This difference in the architectures of real space and cyberspace makes a big difference in the regulability of behavior in each. The absence of relatively selfauthenticating facts in cyberspace makes it extremely difficult to regulate behavior there. If we could all walk around as “The Invisible Man” in real space, the same would be true about real space as well. That we’re not capable of becoming invisible in real space (or at least not easily) is an important reason that regulation can work. Thus, for example, if a state wants to control children’s access to “indecent” speech on the Internet, the original Internet architecture provides little help. The state can say to websites, “don’t let kids see porn.” But the website operators can’t know—from the data provided by the TCP/IP protocols at least—whether the entity accessing its web page is a kid or an adult. That’s different, again, from real space. If a kid walks into a porn shop wearing a mustache and stilts, his effort to conceal is likely to fail. The attribute “being a kid” is asserted in real space, even if efforts to conceal it are possible. But in cyberspace, there’s no need to conceal, because the facts you might want to conceal about your identity (i.e., that you’re a kid) are not asserted anyway. All this is true, at least, under the basic Internet architecture. But as the last ten years have made clear, none of this is true by necessity. To the extent that the lack of efficient technologies for authenticating facts about individuals makes it harder to regulate behavior, there are architectures that could be layered onto the TCP/IP protocol to create efficient authentication. We’re far enough into the history of the Internet to see what these technologies could look like.
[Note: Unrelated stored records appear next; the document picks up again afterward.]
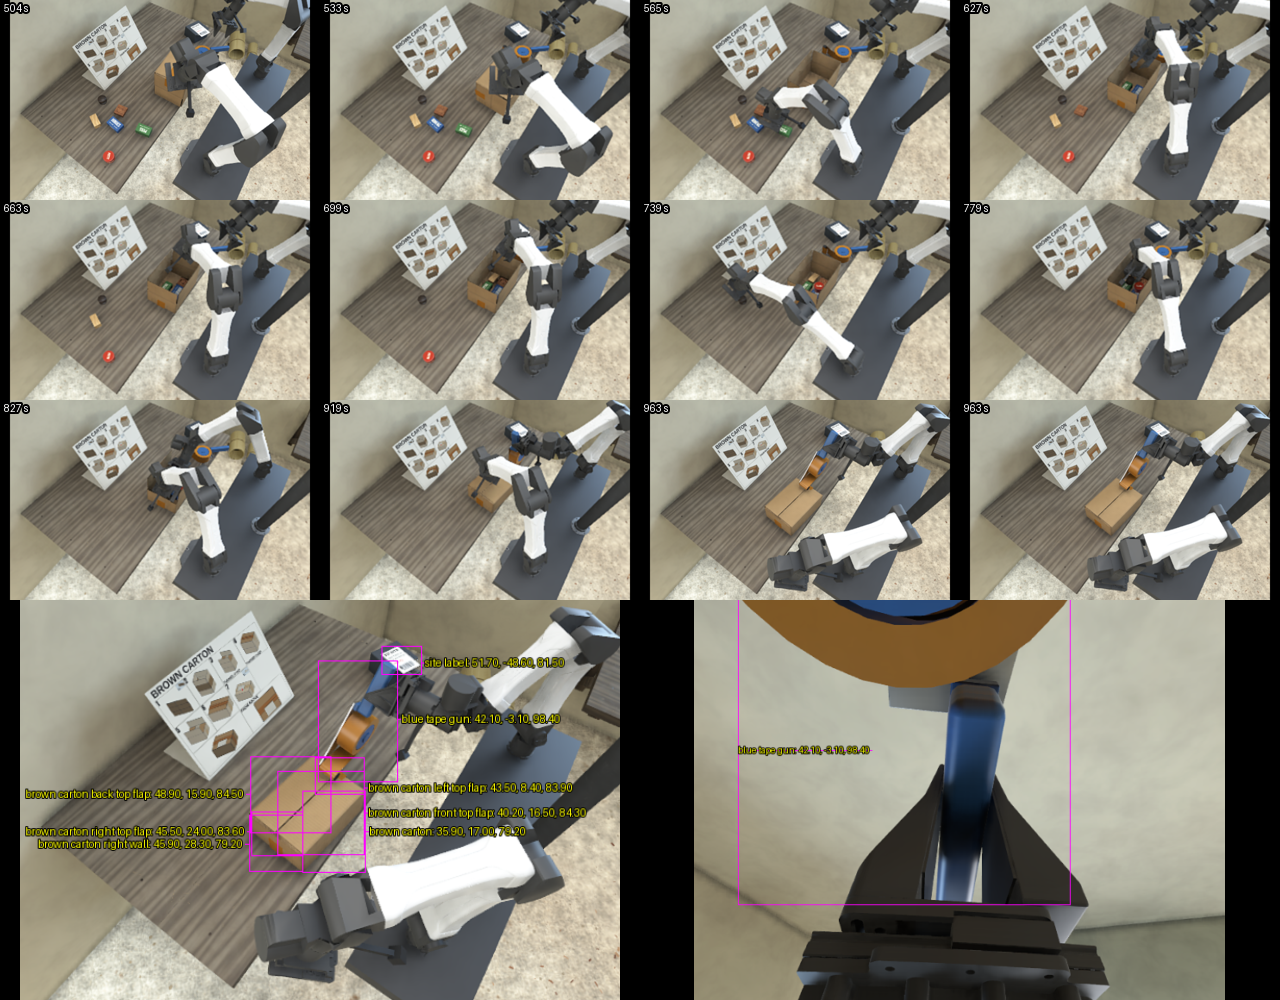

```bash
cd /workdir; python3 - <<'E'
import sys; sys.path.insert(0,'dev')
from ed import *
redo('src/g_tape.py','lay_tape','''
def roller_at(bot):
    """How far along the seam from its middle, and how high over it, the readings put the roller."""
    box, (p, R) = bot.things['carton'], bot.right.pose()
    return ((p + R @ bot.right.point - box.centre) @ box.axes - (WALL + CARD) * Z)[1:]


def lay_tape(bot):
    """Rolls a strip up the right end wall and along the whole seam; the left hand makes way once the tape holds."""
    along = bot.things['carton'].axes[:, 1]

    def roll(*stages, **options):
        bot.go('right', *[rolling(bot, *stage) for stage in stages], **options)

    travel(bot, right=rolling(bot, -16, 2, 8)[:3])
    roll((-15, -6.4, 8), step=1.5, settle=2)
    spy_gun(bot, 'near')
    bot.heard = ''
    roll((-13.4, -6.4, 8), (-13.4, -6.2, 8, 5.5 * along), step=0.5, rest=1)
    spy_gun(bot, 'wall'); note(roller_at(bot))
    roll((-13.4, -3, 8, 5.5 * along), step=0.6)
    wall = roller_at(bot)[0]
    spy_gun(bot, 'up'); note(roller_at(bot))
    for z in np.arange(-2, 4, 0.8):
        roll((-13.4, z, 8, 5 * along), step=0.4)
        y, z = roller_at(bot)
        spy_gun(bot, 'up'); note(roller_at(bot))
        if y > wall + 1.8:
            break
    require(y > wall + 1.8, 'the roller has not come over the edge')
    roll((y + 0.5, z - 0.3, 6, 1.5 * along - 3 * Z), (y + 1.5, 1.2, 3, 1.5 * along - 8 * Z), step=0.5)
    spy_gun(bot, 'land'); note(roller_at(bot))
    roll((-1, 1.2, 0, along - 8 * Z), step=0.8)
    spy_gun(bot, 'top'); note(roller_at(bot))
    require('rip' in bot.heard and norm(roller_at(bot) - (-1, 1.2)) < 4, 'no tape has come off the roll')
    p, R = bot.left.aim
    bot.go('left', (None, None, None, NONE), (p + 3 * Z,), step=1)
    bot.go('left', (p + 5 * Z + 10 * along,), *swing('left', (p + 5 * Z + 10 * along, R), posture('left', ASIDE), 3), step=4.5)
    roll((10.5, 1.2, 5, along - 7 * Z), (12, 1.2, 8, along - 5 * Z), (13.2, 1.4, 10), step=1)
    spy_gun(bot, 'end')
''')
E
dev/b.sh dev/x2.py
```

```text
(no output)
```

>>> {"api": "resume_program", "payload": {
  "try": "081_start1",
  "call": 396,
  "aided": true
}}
We’re far enough into this history to see that the trend toward this authentication is unstoppable. The only question is whether we will build into this system of authentication the kinds of protections for privacy and autonomy that are needed.

A dot's life (S. 121ff)

There are many ways to think about “regulation.” I want to think about it from the perspective of someone who is regulated, or, what is different, constrained. That someone regulated is represented by this (pathetic) dot—a creature (you or me) subject to different regulations that might have the effect of constraining (or as we’ll see, enabling) the dot’s behavior. By describing the various constraints that might bear on this individual, I hope to show you something about how these constraints function together. Here then is the dot.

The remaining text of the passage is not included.